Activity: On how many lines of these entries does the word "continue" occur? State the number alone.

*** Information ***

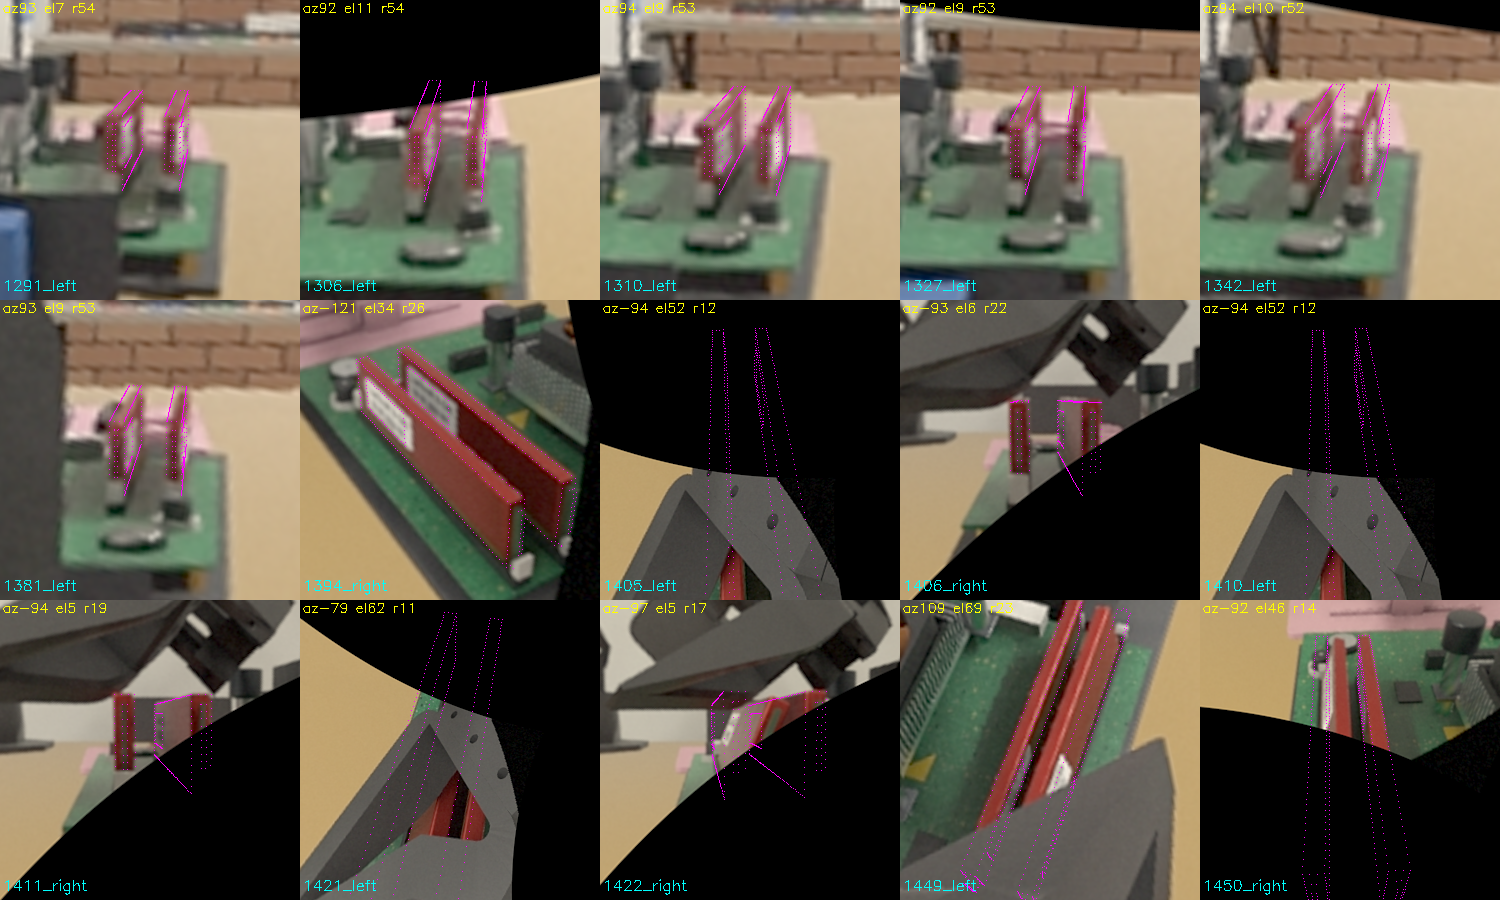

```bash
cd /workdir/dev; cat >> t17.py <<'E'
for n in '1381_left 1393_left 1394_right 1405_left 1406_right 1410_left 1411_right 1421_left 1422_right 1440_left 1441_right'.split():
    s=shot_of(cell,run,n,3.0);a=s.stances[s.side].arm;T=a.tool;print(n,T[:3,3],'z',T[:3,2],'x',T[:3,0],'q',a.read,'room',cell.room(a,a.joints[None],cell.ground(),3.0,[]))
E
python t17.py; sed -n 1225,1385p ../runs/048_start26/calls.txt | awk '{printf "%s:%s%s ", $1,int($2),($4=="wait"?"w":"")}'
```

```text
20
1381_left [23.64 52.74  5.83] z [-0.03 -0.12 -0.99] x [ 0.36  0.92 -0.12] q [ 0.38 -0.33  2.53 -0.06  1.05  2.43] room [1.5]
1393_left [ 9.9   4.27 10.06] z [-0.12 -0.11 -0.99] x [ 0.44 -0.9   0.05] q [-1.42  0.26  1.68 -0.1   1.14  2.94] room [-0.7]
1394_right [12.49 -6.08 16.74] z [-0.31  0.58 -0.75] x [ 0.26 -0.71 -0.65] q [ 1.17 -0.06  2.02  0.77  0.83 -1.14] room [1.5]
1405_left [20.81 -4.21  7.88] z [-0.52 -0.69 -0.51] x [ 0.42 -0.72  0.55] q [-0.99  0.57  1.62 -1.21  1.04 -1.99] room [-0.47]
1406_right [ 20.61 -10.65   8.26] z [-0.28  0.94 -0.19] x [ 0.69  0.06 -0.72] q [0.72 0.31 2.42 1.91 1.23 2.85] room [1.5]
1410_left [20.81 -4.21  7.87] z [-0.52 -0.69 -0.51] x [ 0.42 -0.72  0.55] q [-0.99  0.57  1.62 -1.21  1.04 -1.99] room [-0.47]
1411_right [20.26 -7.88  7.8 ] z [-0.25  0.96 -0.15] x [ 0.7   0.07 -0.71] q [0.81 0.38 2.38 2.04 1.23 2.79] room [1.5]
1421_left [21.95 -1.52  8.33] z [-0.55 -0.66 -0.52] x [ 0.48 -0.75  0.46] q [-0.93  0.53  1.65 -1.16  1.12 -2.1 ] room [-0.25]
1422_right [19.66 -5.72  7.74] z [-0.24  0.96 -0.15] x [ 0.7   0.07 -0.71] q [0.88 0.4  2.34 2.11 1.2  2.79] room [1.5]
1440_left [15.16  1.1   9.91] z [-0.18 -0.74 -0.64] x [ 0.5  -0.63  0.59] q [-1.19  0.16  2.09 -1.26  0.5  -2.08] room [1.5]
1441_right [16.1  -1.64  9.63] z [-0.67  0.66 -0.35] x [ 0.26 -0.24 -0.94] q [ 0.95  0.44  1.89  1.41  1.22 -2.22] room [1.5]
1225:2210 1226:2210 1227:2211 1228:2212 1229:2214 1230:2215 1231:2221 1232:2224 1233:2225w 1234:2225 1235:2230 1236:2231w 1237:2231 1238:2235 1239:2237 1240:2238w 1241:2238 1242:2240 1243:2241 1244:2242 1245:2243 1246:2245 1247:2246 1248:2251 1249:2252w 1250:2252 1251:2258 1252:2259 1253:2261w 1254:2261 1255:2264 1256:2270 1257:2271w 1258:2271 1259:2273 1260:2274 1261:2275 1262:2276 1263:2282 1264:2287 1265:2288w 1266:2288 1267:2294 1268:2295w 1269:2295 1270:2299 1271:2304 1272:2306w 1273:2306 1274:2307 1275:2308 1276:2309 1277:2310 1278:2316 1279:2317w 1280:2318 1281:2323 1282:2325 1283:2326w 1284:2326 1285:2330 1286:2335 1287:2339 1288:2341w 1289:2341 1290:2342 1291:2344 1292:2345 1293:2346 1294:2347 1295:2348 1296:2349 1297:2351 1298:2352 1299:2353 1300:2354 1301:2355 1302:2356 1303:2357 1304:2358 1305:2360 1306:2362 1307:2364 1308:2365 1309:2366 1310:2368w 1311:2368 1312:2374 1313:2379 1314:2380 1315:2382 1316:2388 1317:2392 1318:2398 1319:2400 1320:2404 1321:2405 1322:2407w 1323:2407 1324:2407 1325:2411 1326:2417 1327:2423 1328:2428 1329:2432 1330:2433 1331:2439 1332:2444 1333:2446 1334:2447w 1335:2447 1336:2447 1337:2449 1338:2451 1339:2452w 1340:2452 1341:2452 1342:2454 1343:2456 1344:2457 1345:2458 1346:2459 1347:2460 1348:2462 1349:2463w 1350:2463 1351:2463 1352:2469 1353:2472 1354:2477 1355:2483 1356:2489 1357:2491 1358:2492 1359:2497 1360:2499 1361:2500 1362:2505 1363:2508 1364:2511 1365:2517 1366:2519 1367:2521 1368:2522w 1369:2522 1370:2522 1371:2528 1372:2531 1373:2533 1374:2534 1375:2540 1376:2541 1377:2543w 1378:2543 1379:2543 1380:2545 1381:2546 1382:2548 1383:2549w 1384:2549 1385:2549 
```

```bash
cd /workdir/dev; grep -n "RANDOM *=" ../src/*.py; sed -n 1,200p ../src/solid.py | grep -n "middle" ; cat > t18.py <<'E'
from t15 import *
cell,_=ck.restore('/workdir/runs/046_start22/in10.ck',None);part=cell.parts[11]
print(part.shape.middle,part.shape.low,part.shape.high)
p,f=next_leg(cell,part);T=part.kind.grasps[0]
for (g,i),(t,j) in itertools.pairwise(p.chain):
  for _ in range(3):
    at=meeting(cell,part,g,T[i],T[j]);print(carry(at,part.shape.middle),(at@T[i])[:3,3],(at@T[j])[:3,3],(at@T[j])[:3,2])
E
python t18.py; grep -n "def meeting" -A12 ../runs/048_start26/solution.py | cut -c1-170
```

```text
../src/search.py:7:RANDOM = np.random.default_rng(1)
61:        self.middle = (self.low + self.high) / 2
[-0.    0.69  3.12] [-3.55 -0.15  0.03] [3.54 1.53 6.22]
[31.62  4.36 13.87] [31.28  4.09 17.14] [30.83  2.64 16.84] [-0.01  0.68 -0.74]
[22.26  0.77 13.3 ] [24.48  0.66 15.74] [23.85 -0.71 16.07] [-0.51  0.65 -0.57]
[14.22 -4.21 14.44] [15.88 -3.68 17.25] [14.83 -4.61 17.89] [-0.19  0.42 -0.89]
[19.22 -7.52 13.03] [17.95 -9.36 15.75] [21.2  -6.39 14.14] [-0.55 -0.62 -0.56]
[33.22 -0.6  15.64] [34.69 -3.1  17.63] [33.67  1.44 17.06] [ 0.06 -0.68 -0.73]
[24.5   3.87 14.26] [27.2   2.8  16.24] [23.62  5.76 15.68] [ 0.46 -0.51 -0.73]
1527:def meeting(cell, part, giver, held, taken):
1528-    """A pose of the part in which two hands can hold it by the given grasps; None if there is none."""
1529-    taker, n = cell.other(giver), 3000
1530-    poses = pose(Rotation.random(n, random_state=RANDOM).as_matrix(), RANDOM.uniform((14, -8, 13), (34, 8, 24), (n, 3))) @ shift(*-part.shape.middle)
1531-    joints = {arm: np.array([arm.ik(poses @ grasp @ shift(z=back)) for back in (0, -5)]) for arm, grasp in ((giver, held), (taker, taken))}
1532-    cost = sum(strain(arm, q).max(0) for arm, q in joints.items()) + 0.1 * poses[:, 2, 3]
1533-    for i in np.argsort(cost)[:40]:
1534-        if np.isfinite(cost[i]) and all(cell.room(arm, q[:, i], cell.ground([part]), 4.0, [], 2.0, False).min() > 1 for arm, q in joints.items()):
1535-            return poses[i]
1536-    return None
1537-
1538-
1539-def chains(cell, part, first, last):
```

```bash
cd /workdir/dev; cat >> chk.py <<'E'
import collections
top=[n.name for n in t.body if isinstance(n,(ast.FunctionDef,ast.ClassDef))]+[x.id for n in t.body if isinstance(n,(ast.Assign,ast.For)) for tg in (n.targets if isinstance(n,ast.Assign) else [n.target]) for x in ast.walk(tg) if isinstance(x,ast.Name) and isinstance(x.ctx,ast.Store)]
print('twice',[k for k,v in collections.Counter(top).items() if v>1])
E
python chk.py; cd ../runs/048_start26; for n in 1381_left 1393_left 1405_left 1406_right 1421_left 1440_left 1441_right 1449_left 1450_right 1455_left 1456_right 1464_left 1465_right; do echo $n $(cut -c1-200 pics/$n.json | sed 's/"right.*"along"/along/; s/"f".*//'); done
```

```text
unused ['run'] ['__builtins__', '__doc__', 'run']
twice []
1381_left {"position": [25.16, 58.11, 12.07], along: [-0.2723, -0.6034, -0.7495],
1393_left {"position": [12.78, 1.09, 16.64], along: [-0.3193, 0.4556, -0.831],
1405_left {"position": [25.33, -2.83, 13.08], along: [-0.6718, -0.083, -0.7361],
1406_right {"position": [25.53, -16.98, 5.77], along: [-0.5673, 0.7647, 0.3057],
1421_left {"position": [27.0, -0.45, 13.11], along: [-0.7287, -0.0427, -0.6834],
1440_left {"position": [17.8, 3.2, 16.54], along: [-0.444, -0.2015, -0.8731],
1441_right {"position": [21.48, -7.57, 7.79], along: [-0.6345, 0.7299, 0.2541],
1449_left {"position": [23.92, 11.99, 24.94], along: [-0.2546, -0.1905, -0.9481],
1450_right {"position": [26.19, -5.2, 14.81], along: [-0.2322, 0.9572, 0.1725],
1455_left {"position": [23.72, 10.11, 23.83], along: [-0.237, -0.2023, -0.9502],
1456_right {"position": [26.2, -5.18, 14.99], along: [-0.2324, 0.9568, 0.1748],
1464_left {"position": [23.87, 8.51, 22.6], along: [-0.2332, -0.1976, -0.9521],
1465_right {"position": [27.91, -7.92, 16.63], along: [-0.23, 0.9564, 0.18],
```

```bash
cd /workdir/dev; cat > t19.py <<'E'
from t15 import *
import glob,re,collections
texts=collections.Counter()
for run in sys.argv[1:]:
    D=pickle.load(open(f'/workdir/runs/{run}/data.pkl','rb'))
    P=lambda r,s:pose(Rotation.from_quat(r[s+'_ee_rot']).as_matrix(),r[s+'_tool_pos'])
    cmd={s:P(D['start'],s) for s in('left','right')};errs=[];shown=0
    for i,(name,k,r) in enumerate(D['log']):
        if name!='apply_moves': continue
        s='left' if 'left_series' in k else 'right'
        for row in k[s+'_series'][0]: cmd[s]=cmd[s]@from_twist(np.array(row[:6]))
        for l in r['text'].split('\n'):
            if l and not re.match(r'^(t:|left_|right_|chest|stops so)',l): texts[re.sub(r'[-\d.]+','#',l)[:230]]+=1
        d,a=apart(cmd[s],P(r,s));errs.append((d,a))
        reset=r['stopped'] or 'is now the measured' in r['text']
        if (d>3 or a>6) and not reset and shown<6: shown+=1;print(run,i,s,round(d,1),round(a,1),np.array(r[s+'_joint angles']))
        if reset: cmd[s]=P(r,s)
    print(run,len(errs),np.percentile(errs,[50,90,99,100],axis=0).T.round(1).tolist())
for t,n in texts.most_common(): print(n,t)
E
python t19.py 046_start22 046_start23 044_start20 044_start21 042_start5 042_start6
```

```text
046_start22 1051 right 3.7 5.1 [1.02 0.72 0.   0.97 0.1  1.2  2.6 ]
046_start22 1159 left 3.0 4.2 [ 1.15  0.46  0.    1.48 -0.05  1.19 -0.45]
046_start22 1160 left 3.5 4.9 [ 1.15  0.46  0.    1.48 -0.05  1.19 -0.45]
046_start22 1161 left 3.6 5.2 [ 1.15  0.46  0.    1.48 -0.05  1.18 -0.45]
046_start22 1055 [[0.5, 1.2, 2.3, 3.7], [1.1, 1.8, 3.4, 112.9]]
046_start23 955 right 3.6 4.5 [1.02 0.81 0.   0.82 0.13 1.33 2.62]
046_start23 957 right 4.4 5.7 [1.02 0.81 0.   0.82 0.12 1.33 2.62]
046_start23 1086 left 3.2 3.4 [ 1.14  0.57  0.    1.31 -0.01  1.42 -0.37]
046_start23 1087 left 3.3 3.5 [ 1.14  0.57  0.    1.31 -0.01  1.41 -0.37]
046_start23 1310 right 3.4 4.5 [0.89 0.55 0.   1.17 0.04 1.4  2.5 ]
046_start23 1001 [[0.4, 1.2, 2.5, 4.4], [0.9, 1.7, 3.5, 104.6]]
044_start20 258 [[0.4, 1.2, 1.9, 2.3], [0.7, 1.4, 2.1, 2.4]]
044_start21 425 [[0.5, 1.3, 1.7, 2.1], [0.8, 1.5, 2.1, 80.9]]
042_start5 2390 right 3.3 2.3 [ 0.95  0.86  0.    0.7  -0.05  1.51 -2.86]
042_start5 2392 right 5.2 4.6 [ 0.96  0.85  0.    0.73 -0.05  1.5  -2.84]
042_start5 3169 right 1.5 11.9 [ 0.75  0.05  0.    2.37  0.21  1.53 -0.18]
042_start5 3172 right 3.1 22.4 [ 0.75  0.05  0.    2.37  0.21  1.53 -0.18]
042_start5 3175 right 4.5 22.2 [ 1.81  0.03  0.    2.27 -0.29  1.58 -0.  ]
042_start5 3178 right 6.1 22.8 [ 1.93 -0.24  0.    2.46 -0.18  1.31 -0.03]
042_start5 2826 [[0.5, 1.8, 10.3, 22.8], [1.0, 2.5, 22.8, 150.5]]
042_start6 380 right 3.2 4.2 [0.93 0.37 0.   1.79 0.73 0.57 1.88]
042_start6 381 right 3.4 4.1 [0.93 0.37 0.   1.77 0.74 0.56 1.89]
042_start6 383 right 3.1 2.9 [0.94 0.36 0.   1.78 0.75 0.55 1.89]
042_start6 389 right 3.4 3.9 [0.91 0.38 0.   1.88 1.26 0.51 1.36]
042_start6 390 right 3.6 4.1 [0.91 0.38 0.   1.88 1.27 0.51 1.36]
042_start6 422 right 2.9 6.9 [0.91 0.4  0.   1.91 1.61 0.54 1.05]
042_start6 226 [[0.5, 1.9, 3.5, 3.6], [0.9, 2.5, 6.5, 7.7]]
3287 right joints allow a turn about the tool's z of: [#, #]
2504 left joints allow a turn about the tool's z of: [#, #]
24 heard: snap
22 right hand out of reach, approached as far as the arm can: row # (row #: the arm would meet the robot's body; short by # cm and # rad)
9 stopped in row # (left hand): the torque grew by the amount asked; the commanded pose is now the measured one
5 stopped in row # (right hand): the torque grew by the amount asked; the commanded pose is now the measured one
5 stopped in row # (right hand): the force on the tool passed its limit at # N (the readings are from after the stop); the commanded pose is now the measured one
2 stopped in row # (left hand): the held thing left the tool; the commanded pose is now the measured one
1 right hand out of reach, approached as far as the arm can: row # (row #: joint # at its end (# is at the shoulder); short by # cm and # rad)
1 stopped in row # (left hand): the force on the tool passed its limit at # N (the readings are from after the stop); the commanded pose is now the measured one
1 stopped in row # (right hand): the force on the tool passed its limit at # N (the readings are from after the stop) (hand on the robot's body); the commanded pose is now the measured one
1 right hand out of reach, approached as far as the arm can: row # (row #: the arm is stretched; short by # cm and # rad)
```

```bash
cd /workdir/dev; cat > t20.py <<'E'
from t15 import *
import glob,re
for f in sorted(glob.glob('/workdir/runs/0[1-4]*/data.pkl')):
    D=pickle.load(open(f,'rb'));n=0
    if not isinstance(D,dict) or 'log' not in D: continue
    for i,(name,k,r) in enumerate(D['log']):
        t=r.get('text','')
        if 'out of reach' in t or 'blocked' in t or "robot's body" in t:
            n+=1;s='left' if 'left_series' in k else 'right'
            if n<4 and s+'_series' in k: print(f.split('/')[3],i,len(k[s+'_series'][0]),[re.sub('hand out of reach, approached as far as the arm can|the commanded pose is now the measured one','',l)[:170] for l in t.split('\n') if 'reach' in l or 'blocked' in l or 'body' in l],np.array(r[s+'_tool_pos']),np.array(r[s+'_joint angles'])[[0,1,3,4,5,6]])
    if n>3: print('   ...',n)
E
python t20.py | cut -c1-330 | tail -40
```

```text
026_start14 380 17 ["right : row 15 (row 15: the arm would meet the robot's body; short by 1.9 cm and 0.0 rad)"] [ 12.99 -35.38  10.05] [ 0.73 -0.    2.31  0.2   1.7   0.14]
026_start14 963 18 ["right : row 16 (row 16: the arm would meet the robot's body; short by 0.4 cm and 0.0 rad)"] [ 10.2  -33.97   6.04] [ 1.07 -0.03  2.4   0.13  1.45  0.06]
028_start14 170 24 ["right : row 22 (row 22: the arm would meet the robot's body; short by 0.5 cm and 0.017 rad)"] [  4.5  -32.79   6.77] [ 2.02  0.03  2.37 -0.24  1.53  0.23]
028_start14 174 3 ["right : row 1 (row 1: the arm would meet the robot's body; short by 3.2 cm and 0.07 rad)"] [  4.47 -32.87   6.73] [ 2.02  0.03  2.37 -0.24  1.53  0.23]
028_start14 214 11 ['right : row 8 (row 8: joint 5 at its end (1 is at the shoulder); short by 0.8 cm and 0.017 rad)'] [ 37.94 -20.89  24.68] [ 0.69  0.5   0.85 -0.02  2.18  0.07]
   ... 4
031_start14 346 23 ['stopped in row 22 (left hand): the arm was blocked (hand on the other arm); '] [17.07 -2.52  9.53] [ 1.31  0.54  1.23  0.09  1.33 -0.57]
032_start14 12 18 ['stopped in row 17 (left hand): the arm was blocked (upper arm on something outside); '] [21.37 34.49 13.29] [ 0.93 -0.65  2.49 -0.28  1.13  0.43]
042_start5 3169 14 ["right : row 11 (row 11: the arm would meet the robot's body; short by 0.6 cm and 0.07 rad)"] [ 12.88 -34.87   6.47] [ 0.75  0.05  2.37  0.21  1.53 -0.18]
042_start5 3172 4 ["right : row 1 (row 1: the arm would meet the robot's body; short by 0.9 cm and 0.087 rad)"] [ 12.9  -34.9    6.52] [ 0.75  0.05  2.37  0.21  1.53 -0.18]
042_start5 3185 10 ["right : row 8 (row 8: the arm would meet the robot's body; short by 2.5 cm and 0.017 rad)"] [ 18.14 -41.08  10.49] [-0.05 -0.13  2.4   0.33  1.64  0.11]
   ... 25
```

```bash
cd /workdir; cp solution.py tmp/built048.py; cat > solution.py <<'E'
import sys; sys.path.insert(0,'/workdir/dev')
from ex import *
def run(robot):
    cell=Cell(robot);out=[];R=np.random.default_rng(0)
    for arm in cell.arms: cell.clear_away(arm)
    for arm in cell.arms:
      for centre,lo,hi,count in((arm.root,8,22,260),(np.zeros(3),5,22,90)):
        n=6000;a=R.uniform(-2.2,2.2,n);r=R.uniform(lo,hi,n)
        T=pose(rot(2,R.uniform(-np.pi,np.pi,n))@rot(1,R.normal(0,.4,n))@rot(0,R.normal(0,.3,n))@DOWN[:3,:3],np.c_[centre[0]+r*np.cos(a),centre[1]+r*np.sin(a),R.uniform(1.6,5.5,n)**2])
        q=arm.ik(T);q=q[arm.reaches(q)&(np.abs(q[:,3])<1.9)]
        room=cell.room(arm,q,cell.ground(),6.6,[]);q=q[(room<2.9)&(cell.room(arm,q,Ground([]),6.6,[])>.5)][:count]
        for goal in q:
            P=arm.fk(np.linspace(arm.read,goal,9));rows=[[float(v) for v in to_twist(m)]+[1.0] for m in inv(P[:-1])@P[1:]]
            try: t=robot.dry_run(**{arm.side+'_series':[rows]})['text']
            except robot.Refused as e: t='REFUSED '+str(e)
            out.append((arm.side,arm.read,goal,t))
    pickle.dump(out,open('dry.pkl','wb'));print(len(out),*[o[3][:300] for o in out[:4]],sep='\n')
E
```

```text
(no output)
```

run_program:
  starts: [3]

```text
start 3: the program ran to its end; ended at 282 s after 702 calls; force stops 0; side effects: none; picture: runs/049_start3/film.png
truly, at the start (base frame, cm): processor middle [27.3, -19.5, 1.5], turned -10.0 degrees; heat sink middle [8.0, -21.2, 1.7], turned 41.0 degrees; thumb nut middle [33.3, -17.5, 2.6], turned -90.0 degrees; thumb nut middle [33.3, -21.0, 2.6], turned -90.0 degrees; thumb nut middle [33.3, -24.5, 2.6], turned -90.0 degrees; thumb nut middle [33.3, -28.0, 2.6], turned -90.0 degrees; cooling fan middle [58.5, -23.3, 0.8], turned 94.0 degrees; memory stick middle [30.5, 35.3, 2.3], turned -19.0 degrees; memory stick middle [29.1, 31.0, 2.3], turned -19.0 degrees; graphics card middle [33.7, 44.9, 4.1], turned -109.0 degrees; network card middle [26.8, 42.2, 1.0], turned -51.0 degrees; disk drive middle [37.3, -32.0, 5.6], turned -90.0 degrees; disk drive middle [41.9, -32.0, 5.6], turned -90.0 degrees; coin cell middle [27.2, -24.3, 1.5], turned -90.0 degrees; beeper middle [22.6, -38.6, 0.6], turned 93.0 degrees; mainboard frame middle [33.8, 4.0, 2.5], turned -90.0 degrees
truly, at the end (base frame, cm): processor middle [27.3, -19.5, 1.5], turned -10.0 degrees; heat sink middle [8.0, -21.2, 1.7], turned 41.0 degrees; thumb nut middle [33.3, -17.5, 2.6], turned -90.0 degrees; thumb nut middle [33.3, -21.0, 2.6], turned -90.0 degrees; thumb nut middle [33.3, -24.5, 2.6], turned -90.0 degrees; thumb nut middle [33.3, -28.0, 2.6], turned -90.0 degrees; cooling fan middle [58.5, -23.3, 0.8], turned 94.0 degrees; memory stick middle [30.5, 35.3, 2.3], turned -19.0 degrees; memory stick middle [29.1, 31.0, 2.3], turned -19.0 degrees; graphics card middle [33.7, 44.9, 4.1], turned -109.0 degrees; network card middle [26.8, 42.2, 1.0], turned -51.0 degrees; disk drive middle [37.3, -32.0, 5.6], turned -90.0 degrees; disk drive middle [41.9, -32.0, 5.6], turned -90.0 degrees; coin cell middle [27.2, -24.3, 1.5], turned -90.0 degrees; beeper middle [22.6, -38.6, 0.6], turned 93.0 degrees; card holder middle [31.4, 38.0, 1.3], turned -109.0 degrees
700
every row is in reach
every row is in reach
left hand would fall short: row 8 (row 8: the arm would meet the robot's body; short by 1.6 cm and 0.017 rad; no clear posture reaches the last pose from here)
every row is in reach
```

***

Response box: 2